Person [Section 2(31)]
According to section 2(31) of person includes:
- Partnership Firms
- Company
- Association of person or body of individuals whether incorporated or not
- Local authorities
- Any other artificial judicial person not falling under any of the above sub sections.
Assessee
According to section 2(7), assessee means a person by whom any tax or any other sum of money is payable under this Act, and includes—
(a) every person in respect of whom any proceeding under this Act has been taken for the assessment of his income or assessment of fringe benefits or of the income of any other person in respect of which he is assessable, or of the loss sustained by him or by such other person, or of the amount of refund due to him or to such other person;
(b) every person who is deemed to be an assessee under any provision of this Act;
(c) every person who is deemed to be an assessee in default under any provision of this Act;
Deemed Assessee
An individual might be assigned the responsibility of paying taxes by the legal authorities and such individuals are called deemed assesses. Deemed assessees can be:
- The eldest son or a legal heir of a deceased person who has expired without writing a will.
- The executor or a legal heir of the property of a deceased person who has passed on his property to the executor in a writing.
- The guardian of a lunatic, an idiot, or a minor.
- The agent of a non-resident Indian receiving income from India
Assessment Year
According to section 2(9), assessment year means the period of twelve months commencing on the 1st day of April every year.
Previous Year
Section 2(3) previous year means the financial year immediately preceding the assessment year:
Provided that, in the case of a business or profession newly set up, or a source of income newly coming into existence, in the said financial year, the previous year shall be the period beginning with the date of setting up of the business or profession or, as the case may be, the date on which the source of income newly comes into existence and ending with the said financial year.
Agricultural Income [Section 2(1A)]
Agricultural income means—
(a) any rent or revenue derived from land which is situated in India and is used for agricultural purposes;
(b) any income derived from such land by—
(i) agriculture; or
(ii) the performance by a cultivator or receiver of rent-in-kind of any process ordinarily employed by a cultivator or receiver of rent-in-kind to render the produce raised or received by him fit to be taken to market; or
(iii) the sale by a cultivator or receiver of rent-in-kind of the produce raised or received by him, in respect of which no process has been performed other than a process of the nature described in paragraph (ii) of this sub-clause;
(c) any income derived from any building owned and occupied by the receiver of the rent or revenue of any such land, or occupied by the cultivator or the receiver of rent-in-kind, of any land with respect to which, or the produce of which, any process mentioned in paragraphs (ii) and (iii) of sub-clause (b) is carried on.
Exempted Income
Exempted income is that income on which income tax is not chargeable.
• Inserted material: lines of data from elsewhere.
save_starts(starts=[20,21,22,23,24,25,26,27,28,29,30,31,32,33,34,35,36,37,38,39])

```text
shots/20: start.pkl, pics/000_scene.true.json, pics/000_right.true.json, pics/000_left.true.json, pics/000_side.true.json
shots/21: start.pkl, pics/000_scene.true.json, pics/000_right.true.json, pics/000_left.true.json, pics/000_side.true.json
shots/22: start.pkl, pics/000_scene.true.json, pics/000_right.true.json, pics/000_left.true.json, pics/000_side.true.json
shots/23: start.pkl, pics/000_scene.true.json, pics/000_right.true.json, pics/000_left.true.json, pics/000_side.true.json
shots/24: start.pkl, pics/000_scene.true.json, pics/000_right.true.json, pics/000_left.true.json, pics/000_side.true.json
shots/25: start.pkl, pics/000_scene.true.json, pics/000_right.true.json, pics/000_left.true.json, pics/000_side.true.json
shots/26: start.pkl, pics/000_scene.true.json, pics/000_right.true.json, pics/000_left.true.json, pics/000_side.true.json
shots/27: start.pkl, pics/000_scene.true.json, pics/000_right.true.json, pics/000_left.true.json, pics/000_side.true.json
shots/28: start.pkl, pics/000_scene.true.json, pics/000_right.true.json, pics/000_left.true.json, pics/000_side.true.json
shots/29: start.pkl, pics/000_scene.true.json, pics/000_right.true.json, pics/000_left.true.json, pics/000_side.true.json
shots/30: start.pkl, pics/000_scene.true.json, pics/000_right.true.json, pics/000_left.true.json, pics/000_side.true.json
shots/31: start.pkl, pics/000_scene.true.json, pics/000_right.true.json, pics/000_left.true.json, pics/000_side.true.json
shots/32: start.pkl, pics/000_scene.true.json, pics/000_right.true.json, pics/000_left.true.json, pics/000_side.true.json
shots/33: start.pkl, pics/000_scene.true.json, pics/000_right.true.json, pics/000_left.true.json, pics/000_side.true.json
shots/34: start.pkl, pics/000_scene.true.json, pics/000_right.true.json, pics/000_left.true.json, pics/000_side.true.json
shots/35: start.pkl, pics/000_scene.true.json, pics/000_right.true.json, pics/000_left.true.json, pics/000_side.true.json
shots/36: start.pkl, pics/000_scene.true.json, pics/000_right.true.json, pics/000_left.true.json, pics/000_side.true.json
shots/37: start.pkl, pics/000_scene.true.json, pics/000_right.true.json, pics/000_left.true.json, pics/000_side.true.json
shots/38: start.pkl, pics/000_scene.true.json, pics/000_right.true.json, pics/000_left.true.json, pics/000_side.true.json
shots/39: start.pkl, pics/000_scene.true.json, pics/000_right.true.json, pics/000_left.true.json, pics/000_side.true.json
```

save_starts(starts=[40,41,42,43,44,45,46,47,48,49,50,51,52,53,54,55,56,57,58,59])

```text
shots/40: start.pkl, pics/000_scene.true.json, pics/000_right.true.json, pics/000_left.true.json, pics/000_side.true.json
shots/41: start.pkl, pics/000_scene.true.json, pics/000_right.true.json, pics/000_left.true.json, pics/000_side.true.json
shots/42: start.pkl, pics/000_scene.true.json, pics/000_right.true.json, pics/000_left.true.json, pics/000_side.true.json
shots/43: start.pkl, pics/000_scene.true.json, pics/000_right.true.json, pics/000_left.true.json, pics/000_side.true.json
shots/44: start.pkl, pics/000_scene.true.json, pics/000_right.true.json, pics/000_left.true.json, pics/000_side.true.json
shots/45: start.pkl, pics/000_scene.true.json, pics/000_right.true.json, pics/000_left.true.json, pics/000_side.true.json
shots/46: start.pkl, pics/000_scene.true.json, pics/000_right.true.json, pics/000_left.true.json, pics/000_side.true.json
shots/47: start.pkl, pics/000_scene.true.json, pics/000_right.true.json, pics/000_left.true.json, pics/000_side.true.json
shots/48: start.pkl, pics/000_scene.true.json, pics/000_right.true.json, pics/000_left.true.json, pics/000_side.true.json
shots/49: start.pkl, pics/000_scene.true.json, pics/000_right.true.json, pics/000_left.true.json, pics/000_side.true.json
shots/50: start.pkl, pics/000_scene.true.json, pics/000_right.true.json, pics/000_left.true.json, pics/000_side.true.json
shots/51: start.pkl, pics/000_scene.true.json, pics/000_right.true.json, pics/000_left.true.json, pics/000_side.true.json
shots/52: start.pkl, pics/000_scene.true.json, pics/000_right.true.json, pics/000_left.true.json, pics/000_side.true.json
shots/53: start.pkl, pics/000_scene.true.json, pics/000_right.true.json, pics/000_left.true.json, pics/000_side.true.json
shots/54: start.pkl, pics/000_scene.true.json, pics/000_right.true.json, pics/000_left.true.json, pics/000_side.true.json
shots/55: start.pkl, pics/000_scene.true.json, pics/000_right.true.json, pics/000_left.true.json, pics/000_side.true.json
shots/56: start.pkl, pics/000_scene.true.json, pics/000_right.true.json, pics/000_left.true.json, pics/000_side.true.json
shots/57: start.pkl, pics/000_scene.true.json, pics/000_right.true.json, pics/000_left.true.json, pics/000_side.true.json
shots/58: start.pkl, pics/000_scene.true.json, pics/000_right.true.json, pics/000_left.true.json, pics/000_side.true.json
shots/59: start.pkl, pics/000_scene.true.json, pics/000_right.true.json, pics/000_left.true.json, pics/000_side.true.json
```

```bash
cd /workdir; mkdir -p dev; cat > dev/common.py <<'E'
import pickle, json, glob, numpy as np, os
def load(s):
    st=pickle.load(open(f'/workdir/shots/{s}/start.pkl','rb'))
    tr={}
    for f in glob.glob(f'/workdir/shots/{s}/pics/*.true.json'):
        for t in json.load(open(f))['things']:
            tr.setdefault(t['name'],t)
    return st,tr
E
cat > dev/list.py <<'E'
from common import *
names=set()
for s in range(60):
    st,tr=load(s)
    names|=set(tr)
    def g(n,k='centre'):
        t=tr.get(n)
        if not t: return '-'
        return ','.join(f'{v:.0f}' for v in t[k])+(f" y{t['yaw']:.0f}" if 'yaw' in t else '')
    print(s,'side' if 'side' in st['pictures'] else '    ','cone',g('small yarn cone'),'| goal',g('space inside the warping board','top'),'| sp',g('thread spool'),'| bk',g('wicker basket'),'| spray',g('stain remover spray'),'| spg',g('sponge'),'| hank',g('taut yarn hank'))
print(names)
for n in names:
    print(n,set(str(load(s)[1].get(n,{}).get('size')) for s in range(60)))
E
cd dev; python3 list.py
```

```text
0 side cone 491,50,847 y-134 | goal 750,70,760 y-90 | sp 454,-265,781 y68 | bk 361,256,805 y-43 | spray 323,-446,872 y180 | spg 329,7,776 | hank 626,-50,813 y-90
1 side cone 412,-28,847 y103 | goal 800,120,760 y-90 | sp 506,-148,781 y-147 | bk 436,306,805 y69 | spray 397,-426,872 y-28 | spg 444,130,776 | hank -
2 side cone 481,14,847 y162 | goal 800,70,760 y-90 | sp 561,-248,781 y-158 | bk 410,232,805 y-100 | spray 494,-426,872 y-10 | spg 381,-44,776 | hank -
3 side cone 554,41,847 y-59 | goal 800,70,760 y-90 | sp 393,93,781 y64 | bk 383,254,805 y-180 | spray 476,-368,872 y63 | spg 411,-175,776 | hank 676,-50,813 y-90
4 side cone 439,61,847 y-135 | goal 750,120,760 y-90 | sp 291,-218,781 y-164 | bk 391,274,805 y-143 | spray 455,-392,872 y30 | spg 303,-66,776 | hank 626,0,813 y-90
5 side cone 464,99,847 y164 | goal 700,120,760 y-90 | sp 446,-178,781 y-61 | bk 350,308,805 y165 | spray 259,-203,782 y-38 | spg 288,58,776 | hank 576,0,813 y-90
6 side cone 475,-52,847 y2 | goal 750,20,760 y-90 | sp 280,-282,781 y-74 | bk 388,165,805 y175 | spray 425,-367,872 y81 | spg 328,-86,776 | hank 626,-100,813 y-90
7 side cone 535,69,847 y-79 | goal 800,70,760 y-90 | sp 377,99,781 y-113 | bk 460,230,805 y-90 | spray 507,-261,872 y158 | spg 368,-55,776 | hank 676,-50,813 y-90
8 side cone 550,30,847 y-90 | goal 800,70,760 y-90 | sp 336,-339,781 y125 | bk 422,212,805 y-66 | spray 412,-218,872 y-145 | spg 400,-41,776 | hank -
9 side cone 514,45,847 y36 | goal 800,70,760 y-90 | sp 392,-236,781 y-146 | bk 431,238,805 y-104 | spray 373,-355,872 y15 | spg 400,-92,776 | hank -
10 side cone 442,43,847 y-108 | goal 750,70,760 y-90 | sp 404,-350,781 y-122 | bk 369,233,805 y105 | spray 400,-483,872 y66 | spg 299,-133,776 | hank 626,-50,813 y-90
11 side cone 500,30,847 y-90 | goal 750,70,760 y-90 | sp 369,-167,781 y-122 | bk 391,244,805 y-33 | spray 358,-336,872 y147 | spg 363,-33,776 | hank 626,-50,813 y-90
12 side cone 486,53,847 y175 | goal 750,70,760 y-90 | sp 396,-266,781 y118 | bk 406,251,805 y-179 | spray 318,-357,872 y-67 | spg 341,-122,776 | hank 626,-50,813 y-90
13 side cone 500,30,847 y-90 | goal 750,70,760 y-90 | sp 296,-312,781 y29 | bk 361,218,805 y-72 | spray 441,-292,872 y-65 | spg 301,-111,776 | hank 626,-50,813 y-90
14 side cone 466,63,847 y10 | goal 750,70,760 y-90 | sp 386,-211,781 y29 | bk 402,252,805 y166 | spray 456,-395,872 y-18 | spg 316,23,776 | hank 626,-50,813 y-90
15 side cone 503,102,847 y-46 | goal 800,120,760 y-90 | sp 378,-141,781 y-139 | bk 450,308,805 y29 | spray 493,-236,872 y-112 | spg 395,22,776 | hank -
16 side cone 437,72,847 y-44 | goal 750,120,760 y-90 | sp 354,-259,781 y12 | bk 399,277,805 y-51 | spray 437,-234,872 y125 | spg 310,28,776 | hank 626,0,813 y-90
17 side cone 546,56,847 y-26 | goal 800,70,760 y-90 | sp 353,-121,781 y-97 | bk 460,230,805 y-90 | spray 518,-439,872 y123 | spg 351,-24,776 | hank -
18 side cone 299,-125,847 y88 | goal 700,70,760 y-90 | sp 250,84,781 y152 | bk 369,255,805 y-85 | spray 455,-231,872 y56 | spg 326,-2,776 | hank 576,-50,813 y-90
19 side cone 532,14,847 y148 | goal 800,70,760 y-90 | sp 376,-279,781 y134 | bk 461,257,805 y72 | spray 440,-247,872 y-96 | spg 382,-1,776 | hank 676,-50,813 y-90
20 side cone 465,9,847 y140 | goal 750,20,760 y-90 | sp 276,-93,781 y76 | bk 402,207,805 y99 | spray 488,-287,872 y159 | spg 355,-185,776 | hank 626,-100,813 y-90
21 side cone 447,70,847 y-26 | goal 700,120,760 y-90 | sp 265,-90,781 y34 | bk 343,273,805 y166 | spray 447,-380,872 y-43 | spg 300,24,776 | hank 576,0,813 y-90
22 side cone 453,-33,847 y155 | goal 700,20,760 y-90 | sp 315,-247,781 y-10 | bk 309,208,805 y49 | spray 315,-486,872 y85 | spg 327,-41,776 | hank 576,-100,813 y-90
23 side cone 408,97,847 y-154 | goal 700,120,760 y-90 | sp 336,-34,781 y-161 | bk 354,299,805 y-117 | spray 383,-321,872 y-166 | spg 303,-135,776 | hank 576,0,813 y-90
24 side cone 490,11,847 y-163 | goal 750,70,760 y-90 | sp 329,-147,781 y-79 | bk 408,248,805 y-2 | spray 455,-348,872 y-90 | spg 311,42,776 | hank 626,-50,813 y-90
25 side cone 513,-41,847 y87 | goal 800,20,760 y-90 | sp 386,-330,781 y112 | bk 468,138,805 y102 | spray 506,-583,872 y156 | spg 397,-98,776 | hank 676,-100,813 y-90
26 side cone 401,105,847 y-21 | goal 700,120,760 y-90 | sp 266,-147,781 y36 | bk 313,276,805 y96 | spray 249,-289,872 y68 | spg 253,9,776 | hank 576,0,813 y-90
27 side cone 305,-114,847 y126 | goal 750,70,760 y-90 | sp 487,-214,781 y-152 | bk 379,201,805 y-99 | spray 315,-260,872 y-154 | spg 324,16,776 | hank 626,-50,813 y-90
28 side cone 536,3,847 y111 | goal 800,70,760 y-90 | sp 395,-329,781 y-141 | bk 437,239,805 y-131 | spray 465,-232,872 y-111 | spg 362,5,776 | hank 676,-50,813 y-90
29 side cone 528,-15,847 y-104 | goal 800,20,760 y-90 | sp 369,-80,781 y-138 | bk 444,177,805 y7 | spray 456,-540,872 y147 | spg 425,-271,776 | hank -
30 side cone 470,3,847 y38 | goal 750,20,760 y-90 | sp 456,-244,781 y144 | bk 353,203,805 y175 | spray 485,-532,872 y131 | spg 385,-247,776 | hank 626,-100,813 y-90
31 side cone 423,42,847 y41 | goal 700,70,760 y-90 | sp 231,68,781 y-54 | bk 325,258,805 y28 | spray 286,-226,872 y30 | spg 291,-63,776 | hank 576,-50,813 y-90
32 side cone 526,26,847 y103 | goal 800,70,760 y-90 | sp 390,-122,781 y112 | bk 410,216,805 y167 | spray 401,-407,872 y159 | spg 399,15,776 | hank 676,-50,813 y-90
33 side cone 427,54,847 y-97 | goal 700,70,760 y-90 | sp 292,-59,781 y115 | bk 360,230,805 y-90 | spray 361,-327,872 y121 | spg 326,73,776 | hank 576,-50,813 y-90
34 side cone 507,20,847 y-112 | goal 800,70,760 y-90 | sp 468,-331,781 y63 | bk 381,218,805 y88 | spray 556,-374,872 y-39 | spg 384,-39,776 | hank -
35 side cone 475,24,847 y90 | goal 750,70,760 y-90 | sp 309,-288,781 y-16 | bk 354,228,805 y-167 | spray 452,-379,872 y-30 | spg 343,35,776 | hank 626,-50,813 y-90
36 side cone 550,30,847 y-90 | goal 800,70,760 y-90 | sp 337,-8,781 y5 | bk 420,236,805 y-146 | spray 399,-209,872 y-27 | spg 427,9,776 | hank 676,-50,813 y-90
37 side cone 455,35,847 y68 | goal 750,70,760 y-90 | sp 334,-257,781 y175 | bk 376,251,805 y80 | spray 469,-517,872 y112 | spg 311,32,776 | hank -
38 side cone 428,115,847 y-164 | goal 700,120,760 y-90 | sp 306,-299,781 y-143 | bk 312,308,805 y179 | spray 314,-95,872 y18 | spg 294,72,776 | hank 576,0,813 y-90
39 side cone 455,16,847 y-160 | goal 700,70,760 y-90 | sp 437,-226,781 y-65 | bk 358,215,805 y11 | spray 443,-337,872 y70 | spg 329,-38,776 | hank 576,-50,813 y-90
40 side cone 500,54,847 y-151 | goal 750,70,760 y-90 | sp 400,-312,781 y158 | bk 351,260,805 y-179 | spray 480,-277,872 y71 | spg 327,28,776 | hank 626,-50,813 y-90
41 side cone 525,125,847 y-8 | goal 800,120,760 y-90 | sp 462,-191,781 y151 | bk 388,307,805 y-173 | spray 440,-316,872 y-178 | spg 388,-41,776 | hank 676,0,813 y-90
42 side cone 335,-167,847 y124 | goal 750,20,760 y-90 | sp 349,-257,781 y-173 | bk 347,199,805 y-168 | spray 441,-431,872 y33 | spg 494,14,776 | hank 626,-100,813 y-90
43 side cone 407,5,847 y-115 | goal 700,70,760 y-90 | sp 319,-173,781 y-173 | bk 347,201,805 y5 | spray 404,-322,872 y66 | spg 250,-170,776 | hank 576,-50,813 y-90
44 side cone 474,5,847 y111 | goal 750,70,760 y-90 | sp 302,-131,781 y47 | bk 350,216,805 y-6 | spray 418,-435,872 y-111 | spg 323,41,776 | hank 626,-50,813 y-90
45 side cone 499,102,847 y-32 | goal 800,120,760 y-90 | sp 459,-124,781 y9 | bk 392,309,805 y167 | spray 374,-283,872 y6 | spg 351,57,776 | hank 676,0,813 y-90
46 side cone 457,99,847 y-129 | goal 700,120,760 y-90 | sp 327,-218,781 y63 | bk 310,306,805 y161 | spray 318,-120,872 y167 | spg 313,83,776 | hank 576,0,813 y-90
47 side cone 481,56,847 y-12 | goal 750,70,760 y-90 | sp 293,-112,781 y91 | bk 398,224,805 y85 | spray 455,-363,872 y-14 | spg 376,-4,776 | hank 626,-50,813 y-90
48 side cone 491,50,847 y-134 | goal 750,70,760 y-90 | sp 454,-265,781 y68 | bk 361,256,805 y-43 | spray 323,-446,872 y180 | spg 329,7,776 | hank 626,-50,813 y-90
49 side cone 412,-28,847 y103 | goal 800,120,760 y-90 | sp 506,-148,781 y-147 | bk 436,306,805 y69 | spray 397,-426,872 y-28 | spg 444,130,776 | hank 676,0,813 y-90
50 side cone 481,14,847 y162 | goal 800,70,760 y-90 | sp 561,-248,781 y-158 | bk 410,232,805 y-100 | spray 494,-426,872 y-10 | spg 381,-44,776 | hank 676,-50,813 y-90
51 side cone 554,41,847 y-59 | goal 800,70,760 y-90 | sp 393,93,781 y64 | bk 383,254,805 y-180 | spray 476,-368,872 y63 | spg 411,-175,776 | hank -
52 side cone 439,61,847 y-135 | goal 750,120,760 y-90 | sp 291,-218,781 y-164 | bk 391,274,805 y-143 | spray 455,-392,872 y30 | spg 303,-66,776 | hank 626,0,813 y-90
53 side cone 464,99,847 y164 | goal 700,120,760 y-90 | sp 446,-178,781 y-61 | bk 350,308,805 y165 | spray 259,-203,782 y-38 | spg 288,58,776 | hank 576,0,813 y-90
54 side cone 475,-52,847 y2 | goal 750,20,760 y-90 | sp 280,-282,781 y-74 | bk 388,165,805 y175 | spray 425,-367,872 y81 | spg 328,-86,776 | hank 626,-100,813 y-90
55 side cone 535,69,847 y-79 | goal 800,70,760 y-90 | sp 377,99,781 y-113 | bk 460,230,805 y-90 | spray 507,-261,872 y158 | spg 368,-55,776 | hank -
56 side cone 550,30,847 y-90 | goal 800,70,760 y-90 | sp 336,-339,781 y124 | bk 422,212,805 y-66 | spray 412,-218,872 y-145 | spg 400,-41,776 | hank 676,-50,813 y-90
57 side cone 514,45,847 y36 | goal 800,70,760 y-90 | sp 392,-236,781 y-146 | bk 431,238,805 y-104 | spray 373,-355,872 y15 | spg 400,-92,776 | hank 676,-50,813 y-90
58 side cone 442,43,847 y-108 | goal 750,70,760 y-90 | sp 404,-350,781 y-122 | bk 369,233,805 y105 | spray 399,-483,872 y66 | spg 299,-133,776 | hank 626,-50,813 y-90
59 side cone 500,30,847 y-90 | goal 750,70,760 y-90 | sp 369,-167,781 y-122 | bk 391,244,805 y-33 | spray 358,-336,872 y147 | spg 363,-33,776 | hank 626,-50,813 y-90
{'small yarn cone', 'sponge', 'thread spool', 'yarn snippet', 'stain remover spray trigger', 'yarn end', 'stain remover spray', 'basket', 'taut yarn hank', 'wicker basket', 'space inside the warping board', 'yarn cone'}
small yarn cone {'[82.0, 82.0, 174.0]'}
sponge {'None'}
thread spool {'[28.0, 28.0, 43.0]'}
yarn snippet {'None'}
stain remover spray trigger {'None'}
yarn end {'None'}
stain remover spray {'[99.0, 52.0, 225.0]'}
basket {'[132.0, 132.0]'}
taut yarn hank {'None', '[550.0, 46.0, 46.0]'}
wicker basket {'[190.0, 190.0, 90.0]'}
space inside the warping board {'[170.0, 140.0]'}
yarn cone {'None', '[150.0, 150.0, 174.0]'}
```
Such
Incomes are classified as under:
i) Incomes which do not form part of total income nor is income tax payable on them. They are called fully exempted incomes.
Ii) Incomes which are included in the total income but are exempt from income tax at the average rate of income tax applicable to the total income. They are called partially exempted incomes.
Iii) Incomes of certain Institutions or authorities are exempted subject to fulfilment of the required conditions
Gross Total Income
Gross Total Income is the aggregate of all the income earned by the individuals during a specified period. According to Section 14 of the Income Tax Act 1961, the income of a person or an assessee can be categorised under these five heads,
- Income from Salaries
- Income from House Property
- Profits and Gains of Business and Profession
- Capital Gains
- Income from Other Sources
Specimen of calculation of gross total income
Income From Salary | Xx |
Add: Income Under the Head House Property | Xx |
Add: Profits and Gains of Business and Profession | Xx |
Add: capital gains Income | Xx |
Add: Income from Other Sources | Xx |
Gross Total Income | Xxx |
Less: Deductions under Section 80C to 80U | Xx |
Total Income | Xxx |
Total taxable income
Taxable income is the income of an individual or organization, minus any allowable tax deductions. It is the amount of income an entity makes every year upon which the government levies taxes. In simpler words, it is the amount of one's income which is subject to income tax.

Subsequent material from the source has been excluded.